The governmental interest analysis was clearly explained in Veazey v. Doremus, 103 N.J. 244, 248, 510 A.2d 1187 (1986). The determinative law is that of the state with the greatest interest in governing the particular issue. A court first decides if there is a conflict between the law of the interested states on the issue. If there is, the next step is to identify the governmental policies underlying the law of each state, and how those policies are affected by each state's contacts to the litigation and to the parties. If a state's contacts are not related to the policies underlying its law, the state has no interest in having its law apply. See D'Agostino v. Johnson & Johnson, Inc., 255 N.J. Super. 307, 315-17, 605 A.2d 252 (App.Div. 1992).
In Veazey, Florida's doctrine of interspousal tort immunity was held to apply in an interspousal New Jersey damage action between a Florida couple arising out of a New Jersey auto accident. Florida's interest in regulating the marital relationships of its residents by maintaining interspousal immunity was *549 found to predominate over New Jersey's interest in deterring unsafe conduct on its highways. New Jersey's interest had to give way because there was no relationship found between interspousal immunity and driver safety.
Here, as in Veazey, there is a genuine conflict of laws. Virginia retains the common-law rule of contributory negligence. Litchford v. Hancock, 232 Va. 496, 499, 352 S.E.2d 335, 337 (1987). New Jersey has abandoned that doctrine, and has enacted a comparative negligence statute which does not so greatly penalize an injured person who shares responsibility for the injury. N.J.S.A. 2A:15-5.1 to 5.8; see Ostrowski v. Azzara, 111 N.J. 429, 436-37, 545 A.2d 148 (1988).
Virginia has a significant interest in deterring unsafe property conditions and unsafe conduct of people and enterprises located there. New Jersey has less deterrence interest in such conditions and conduct in Virginia, but it does have a legitimate interest in the fair compensation of injured New Jersey residents. See Mellk v. Sarahson, 49 N.J. 226, 229 A.2d 625 (1967); Pine v. Eli Lilly & Co., 201 N.J. Super. 186, 492 A.2d 1079 (App.Div. 1985). Its status as the forum state is irrelevant, as is Delaware's status as defendant's state of incorporation.
Virginia's legitimate interest in discouraging unsafe local property conditions and unsafe conduct is directly related to the substantive issue of comparative-vs.-contributory negligence on which the conflicts question focuses. New Jersey's concern for its injured citizens is also legitimate, but it cannot exempt them from other states' law setting standards for local conditions and conduct. If New Jersey's comparative negligence doctrine followed Mrs. O'Connor onto the Twizzle Flop in Virginia, it would follow her into every other state as well, and would supplant local liability rules wherever she went. That would be an impermissible intrusion into the affairs of other states.

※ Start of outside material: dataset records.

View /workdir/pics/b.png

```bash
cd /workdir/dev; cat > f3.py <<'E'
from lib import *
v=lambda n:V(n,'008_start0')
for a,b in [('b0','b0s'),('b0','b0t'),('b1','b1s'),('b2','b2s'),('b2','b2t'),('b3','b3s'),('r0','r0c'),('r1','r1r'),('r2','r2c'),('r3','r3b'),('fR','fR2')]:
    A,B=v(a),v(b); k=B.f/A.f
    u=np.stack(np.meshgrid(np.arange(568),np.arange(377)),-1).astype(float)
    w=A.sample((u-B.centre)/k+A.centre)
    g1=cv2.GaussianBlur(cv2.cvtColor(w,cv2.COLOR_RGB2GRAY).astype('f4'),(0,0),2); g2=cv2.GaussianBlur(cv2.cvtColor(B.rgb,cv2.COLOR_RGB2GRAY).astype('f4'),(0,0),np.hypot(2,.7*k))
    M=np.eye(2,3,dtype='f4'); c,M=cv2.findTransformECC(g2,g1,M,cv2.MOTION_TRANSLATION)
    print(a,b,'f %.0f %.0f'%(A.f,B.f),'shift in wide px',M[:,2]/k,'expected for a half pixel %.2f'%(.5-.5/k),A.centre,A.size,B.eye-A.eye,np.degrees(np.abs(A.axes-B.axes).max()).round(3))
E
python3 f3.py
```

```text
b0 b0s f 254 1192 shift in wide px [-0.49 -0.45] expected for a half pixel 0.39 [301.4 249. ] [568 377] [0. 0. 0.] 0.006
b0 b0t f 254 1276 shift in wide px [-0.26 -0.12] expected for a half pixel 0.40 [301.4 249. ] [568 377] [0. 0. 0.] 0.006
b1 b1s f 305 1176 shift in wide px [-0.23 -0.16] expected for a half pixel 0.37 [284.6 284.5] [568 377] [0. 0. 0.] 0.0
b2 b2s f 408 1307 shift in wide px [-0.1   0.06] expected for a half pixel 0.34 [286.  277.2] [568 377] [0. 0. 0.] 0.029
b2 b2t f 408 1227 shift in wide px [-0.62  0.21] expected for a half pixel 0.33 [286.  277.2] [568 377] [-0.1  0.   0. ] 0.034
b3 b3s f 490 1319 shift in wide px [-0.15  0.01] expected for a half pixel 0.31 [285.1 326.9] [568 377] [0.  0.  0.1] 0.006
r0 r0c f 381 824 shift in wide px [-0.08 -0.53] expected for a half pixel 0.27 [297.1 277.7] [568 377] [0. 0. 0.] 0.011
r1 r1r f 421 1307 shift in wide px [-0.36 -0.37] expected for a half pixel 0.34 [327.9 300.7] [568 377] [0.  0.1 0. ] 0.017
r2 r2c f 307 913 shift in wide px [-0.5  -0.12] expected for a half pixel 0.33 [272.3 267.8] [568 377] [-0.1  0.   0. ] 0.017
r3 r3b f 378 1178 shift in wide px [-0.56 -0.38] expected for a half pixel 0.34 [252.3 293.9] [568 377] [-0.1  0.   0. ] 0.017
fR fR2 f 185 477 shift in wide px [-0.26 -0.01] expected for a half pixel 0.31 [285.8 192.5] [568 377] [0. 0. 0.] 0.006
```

It is irrelevant that, for its own affairs, New Jersey prefers the comparative negligence doctrine. The test we apply does *550 not permit us to weigh the relative desirability of competing substantive rules of law. That evaluation has already been made by the most interested state, and it is the forum state's duty to disregard its own substantive preference. See Shuder v. McDonald's Corp., 859 F.2d 266, 272 (3d Cir.1988). In this respect, we disagree with McDaniel v. Ritter, 556 So.2d 303, 316-17 (Miss. 1989).